TLR signalling leads to NFKB stimulations, leads to transcription of a large number of genes in response to inflammatory stimuli
These mRNA are translated into protein for pro-IL-1B and caspases.
Proteins could be secreted, but must be first cleaved by active cysteine protease (caspase)
Inactive NLRP3 inflammasome activated
What is released upon inflammasome activation?
IL-1beta, IL-18
What can activation of the inflammasome lead to?
Pyroptosis
What drives DNA synthesis, granule biogenesis and growth of neutrophils?
GM-CSF and G-CSF
What are the neutrophil stages of development?
Myeloid precursor (myeloblast) Progranulocyte Myelocyte Band neutrophil (nucleus not yet defined into lobes) Mature neutrophil
What % of WBC are PMNs?
40-70% (~50%)
Reasons for increased PMN count?
Physiological: Exercise, stress, adrenaline
Infection: Bacterial infection, some fungal and parasite
Inflammation:Burns, vasculitis, myositis, necrosis
Metabolic disease:Gout, ketoacidosis, uremia
Other: Haemorrhage, tumours, haemolysis
Reasons for decreased PMN count?
Failure of production: Bone marrow failure (aplastic anaemia)
Accelerated destruction: Immune mediated PMN destruction, splenomegaly
Idiopathic: Irridation, chemotherapy
Other: Genetic disease (Kostmann/severe congenital neutropenia)
What are the successive stages of neutrophil migration?

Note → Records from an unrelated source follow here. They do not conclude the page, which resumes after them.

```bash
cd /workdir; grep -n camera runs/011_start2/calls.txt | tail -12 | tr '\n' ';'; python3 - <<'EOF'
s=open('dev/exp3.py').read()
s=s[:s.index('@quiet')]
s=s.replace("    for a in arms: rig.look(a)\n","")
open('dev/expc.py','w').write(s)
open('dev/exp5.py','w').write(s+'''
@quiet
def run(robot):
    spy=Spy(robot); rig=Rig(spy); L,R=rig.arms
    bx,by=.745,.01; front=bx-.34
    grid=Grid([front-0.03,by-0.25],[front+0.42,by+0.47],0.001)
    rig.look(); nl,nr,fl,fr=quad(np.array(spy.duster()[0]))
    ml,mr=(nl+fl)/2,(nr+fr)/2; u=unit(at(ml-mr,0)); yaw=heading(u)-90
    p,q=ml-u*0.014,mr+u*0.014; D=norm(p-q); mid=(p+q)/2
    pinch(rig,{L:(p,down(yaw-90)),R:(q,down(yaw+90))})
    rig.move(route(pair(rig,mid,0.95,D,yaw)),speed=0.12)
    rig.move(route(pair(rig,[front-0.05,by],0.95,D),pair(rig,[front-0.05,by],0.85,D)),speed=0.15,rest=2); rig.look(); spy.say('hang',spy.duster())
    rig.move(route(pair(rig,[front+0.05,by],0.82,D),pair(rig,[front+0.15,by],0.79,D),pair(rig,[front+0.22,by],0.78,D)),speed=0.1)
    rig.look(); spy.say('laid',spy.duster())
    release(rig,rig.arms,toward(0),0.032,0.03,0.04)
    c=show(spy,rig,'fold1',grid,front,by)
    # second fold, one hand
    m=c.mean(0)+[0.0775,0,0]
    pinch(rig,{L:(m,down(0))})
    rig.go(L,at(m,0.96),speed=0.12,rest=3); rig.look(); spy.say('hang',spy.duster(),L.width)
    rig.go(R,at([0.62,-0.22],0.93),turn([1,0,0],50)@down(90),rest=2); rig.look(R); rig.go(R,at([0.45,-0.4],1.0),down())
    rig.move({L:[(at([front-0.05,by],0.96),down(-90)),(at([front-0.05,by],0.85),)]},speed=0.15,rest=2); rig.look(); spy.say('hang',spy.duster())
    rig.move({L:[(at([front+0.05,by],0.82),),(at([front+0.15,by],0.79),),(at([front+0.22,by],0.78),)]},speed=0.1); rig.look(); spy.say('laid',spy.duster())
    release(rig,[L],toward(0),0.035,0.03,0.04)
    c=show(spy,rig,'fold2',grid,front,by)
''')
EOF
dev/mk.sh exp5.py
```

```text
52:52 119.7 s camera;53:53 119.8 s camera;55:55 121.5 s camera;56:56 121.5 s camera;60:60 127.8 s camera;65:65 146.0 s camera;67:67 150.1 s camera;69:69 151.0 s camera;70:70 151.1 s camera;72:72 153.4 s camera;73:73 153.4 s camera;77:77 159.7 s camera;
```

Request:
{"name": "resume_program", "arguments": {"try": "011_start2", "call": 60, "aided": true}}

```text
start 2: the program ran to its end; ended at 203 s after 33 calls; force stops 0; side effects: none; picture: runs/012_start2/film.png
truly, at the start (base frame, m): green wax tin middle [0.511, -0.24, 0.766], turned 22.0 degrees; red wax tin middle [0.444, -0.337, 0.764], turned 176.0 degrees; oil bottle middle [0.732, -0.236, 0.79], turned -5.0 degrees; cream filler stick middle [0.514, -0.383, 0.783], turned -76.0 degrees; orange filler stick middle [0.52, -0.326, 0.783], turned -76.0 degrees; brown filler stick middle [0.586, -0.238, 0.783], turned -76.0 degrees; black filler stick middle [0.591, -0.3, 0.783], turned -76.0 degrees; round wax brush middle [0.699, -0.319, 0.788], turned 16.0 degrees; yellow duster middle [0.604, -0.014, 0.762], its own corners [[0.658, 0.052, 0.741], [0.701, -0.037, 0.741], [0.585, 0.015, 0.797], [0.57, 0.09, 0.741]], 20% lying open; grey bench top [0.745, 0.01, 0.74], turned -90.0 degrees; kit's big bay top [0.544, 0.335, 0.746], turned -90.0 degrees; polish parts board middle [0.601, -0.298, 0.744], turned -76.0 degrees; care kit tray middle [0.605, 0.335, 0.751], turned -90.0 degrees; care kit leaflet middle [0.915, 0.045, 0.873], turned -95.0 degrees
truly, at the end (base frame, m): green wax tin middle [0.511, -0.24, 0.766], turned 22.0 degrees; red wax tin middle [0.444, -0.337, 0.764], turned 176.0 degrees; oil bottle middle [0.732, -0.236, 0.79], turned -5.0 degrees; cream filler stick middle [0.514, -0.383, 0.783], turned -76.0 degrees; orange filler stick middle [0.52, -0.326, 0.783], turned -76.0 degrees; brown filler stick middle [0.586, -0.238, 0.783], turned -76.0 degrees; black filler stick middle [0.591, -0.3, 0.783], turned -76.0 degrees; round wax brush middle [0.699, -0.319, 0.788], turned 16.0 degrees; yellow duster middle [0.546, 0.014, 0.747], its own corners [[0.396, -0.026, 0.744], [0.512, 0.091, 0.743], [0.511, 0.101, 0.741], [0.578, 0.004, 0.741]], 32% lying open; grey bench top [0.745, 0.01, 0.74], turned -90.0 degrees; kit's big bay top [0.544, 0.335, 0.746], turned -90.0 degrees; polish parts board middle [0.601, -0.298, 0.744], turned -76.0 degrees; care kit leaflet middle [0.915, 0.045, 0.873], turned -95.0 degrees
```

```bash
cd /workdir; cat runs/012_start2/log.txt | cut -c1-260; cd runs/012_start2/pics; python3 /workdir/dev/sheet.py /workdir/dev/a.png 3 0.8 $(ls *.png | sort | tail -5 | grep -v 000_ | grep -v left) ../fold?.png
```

Margination Leukocyte rolling Activation and tight adhesion Diapedesis (extravasation) Chemotaxis
Why does neutrophil margination occur?
Vasoactive substances cause vasodilation of small venules, and rouleaux of red cells - slower blood flow allows the leukocytes to travel in the periphery of the lumen so they can interact with the vascular endothelium
Describe leukocyte rolling
Both endothelial cells and neutrophils are induced to express selectins (by inflammatory cytokines), E and P selectins on the endothelium adhere to Sialyl-Lewis X glycoprotein on the neutrophil or monocyte which then begin to roll along the endothelium.